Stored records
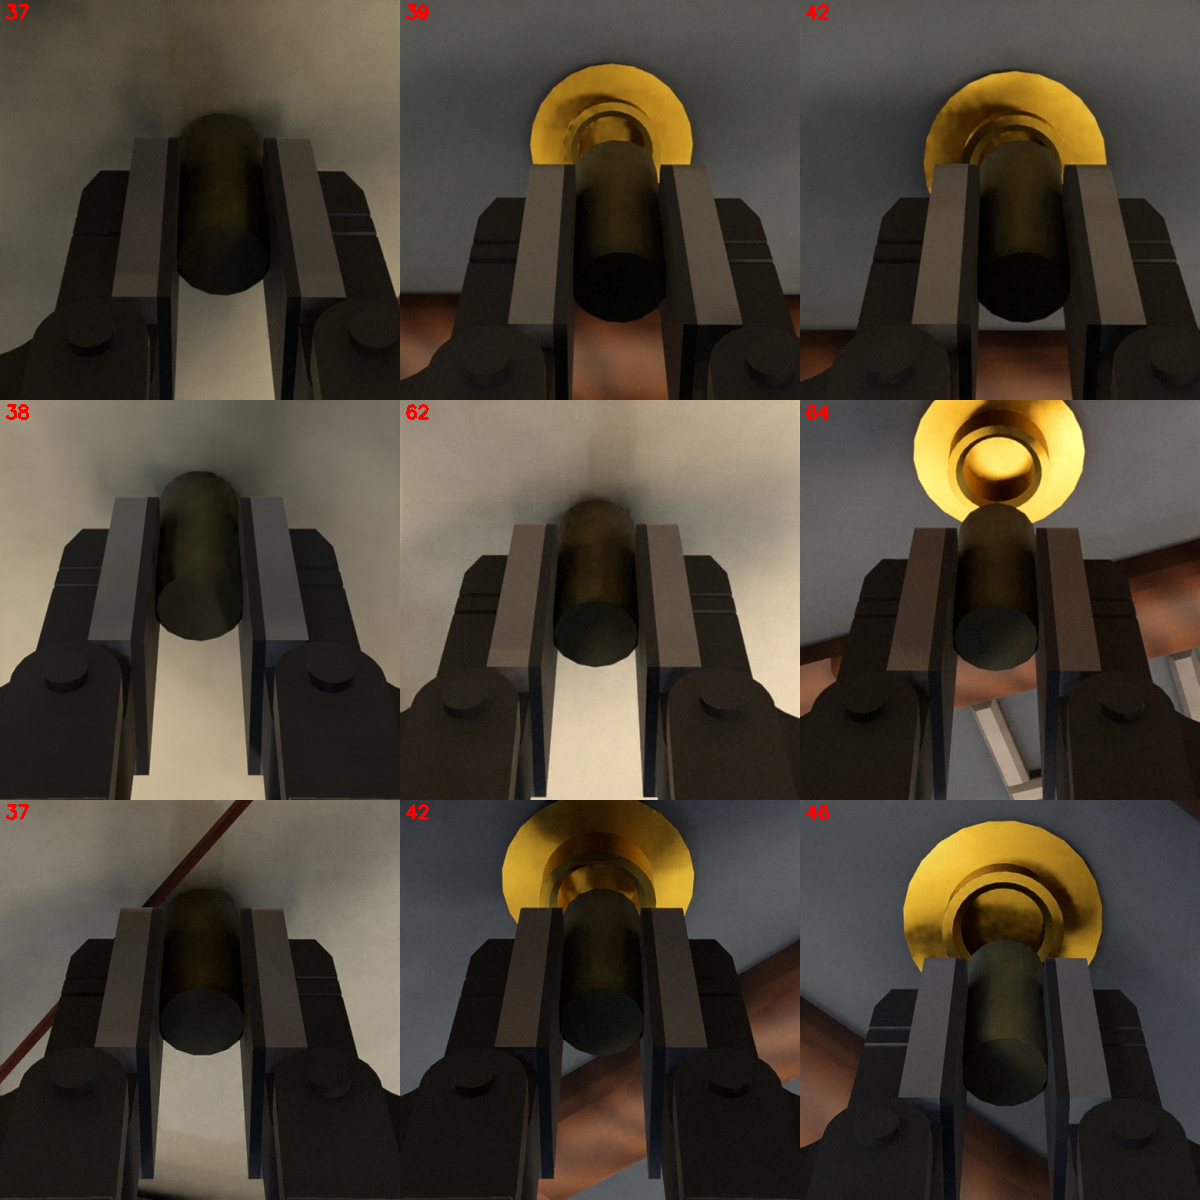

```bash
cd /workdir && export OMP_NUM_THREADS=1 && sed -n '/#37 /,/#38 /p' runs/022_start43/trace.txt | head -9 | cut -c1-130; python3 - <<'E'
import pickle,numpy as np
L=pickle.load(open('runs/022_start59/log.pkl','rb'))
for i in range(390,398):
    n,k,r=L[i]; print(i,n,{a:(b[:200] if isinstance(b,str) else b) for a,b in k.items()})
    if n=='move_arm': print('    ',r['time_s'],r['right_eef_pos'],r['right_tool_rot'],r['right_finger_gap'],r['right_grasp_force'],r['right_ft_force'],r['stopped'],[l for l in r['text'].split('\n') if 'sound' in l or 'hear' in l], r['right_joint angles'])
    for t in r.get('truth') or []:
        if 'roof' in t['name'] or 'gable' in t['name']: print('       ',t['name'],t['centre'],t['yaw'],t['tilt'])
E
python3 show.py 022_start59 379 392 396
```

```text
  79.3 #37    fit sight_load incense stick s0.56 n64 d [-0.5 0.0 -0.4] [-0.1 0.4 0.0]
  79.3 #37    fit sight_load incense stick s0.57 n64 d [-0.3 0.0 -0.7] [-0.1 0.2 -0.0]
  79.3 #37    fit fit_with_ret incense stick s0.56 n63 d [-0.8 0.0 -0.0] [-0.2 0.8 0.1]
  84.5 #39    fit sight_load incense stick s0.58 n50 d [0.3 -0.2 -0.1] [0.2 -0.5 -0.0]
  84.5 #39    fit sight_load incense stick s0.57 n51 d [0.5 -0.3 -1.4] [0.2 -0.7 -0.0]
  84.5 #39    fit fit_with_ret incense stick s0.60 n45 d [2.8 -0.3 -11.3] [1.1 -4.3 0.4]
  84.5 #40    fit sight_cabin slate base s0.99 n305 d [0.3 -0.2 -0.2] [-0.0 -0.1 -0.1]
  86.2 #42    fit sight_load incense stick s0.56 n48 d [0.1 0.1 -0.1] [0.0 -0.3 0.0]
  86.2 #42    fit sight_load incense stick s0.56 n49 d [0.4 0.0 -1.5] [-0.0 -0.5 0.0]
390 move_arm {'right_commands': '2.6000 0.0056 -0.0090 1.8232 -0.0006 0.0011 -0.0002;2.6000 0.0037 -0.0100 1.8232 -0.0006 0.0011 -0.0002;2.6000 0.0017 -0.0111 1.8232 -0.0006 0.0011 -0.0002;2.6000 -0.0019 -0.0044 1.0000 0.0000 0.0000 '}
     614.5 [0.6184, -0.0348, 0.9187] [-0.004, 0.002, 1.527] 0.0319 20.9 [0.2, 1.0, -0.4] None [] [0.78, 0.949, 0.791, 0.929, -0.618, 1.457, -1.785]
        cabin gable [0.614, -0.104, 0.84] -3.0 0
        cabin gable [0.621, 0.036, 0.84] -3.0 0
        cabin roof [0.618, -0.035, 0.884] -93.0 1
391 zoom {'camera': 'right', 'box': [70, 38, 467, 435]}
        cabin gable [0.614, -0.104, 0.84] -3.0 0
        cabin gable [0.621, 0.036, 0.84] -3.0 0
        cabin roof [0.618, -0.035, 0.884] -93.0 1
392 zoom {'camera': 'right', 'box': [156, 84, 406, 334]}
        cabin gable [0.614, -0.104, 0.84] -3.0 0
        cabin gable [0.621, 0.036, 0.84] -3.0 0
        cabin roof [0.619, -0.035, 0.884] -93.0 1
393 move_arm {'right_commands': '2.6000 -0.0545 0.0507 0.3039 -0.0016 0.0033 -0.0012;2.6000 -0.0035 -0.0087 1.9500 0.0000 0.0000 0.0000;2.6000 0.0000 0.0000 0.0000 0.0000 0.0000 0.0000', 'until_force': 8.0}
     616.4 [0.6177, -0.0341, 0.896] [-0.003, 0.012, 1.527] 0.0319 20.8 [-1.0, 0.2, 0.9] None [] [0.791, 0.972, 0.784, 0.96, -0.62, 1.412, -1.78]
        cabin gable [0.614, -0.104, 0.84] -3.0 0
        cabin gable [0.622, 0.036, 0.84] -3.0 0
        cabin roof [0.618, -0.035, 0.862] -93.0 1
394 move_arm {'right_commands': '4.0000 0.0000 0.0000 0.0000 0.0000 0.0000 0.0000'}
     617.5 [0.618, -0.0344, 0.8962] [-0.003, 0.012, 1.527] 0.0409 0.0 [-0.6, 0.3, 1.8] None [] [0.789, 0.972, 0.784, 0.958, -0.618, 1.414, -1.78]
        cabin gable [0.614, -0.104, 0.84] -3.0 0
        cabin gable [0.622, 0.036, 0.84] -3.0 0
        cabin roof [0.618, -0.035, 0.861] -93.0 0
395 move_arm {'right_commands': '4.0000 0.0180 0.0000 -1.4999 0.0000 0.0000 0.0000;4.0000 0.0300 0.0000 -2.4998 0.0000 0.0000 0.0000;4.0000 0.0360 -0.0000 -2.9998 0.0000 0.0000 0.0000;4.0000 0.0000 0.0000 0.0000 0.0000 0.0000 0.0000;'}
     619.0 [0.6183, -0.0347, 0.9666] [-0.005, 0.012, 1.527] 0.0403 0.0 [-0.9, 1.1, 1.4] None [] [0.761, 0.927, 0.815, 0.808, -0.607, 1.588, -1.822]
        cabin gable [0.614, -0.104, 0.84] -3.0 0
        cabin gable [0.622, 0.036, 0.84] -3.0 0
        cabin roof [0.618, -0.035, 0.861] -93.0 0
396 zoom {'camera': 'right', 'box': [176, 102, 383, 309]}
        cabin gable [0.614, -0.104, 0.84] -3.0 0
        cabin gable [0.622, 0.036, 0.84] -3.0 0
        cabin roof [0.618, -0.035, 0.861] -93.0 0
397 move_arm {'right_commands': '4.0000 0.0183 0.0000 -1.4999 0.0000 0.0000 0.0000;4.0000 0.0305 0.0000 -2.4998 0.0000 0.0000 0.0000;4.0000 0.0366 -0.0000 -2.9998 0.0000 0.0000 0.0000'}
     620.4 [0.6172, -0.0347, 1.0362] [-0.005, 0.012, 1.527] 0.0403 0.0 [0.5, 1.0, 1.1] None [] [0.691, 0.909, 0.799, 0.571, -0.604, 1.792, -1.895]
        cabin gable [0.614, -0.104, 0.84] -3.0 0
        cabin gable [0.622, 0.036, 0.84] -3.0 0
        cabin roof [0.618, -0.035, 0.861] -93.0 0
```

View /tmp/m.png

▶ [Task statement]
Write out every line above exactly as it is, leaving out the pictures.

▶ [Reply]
```bash
cd /workdir && export OMP_NUM_THREADS=1 && sed -n '/#37 /,/#38 /p' runs/022_start43/trace.txt | head -9 | cut -c1-130; python3 - <<'E'
import pickle,numpy as np
L=pickle.load(open('runs/022_start59/log.pkl','rb'))
for i in range(390,398):
    n,k,r=L[i]; print(i,n,{a:(b[:200] if isinstance(b,str) else b) for a,b in k.items()})
    if n=='move_arm': print('    ',r['time_s'],r['right_eef_pos'],r['right_tool_rot'],r['right_finger_gap'],r['right_grasp_force'],r['right_ft_force'],r['stopped'],[l for l in r['text'].split('\n') if 'sound' in l or 'hear' in l], r['right_joint angles'])
    for t in r.get('truth') or []:
        if 'roof' in t['name'] or 'gable' in t['name']: print('       ',t['name'],t['centre'],t['yaw'],t['tilt'])
E
python3 show.py 022_start59 379 392 396
```

```text
  79.3 #37    fit sight_load incense stick s0.56 n64 d [-0.5 0.0 -0.4] [-0.1 0.4 0.0]
  79.3 #37    fit sight_load incense stick s0.57 n64 d [-0.3 0.0 -0.7] [-0.1 0.2 -0.0]
  79.3 #37    fit fit_with_ret incense stick s0.56 n63 d [-0.8 0.0 -0.0] [-0.2 0.8 0.1]
  84.5 #39    fit sight_load incense stick s0.58 n50 d [0.3 -0.2 -0.1] [0.2 -0.5 -0.0]
  84.5 #39    fit sight_load incense stick s0.57 n51 d [0.5 -0.3 -1.4] [0.2 -0.7 -0.0]
  84.5 #39    fit fit_with_ret incense stick s0.60 n45 d [2.8 -0.3 -11.3] [1.1 -4.3 0.4]
  84.5 #40    fit sight_cabin slate base s0.99 n305 d [0.3 -0.2 -0.2] [-0.0 -0.1 -0.1]
  86.2 #42    fit sight_load incense stick s0.56 n48 d [0.1 0.1 -0.1] [0.0 -0.3 0.0]
  86.2 #42    fit sight_load incense stick s0.56 n49 d [0.4 0.0 -1.5] [-0.0 -0.5 0.0]
390 move_arm {'right_commands': '2.6000 0.0056 -0.0090 1.8232 -0.0006 0.0011 -0.0002;2.6000 0.0037 -0.0100 1.8232 -0.0006 0.0011 -0.0002;2.6000 0.0017 -0.0111 1.8232 -0.0006 0.0011 -0.0002;2.6000 -0.0019 -0.0044 1.0000 0.0000 0.0000 '}
     614.5 [0.6184, -0.0348, 0.9187] [-0.004, 0.002, 1.527] 0.0319 20.9 [0.2, 1.0, -0.4] None [] [0.78, 0.949, 0.791, 0.929, -0.618, 1.457, -1.785]
        cabin gable [0.614, -0.104, 0.84] -3.0 0
        cabin gable [0.621, 0.036, 0.84] -3.0 0
        cabin roof [0.618, -0.035, 0.884] -93.0 1
391 zoom {'camera': 'right', 'box': [70, 38, 467, 435]}
        cabin gable [0.614, -0.104, 0.84] -3.0 0
        cabin gable [0.621, 0.036, 0.84] -3.0 0
        cabin roof [0.618, -0.035, 0.884] -93.0 1
392 zoom {'camera': 'right', 'box': [156, 84, 406, 334]}
        cabin gable [0.614, -0.104, 0.84] -3.0 0
        cabin gable [0.621, 0.036, 0.84] -3.0 0
        cabin roof [0.619, -0.035, 0.884] -93.0 1
393 move_arm {'right_commands': '2.6000 -0.0545 0.0507 0.3039 -0.0016 0.0033 -0.0012;2.6000 -0.0035 -0.0087 1.9500 0.0000 0.0000 0.0000;2.6000 0.0000 0.0000 0.0000 0.0000 0.0000 0.0000', 'until_force': 8.0}
     616.4 [0.6177, -0.0341, 0.896] [-0.003, 0.012, 1.527] 0.0319 20.8 [-1.0, 0.2, 0.9] None [] [0.791, 0.972, 0.784, 0.96, -0.62, 1.412, -1.78]
        cabin gable [0.614, -0.104, 0.84] -3.0 0
        cabin gable [0.622, 0.036, 0.84] -3.0 0
        cabin roof [0.618, -0.035, 0.862] -93.0 1
394 move_arm {'right_commands': '4.0000 0.0000 0.0000 0.0000 0.0000 0.0000 0.0000'}
     617.5 [0.618, -0.0344, 0.8962] [-0.003, 0.012, 1.527] 0.0409 0.0 [-0.6, 0.3, 1.8] None [] [0.789, 0.972, 0.784, 0.958, -0.618, 1.414, -1.78]
        cabin gable [0.614, -0.104, 0.84] -3.0 0
        cabin gable [0.622, 0.036, 0.84] -3.0 0
        cabin roof [0.618, -0.035, 0.861] -93.0 0
395 move_arm {'right_commands': '4.0000 0.0180 0.0000 -1.4999 0.0000 0.0000 0.0000;4.0000 0.0300 0.0000 -2.4998 0.0000 0.0000 0.0000;4.0000 0.0360 -0.0000 -2.9998 0.0000 0.0000 0.0000;4.0000 0.0000 0.0000 0.0000 0.0000 0.0000 0.0000;'}
     619.0 [0.6183, -0.0347, 0.9666] [-0.005, 0.012, 1.527] 0.0403 0.0 [-0.9, 1.1, 1.4] None [] [0.761, 0.927, 0.815, 0.808, -0.607, 1.588, -1.822]
        cabin gable [0.614, -0.104, 0.84] -3.0 0
        cabin gable [0.622, 0.036, 0.84] -3.0 0
        cabin roof [0.618, -0.035, 0.861] -93.0 0
396 zoom {'camera': 'right', 'box': [176, 102, 383, 309]}
        cabin gable [0.614, -0.104, 0.84] -3.0 0
        cabin gable [0.622, 0.036, 0.84] -3.0 0
        cabin roof [0.618, -0.035, 0.861] -93.0 0
397 move_arm {'right_commands': '4.0000 0.0183 0.0000 -1.4999 0.0000 0.0000 0.0000;4.0000 0.0305 0.0000 -2.4998 0.0000 0.0000 0.0000;4.0000 0.0366 -0.0000 -2.9998 0.0000 0.0000 0.0000'}
     620.4 [0.6172, -0.0347, 1.0362] [-0.005, 0.012, 1.527] 0.0403 0.0 [0.5, 1.0, 1.1] None [] [0.691, 0.909, 0.799, 0.571, -0.604, 1.792, -1.895]
        cabin gable [0.614, -0.104, 0.84] -3.0 0
        cabin gable [0.622, 0.036, 0.84] -3.0 0
        cabin roof [0.618, -0.035, 0.861] -93.0 0
```

View /tmp/m.png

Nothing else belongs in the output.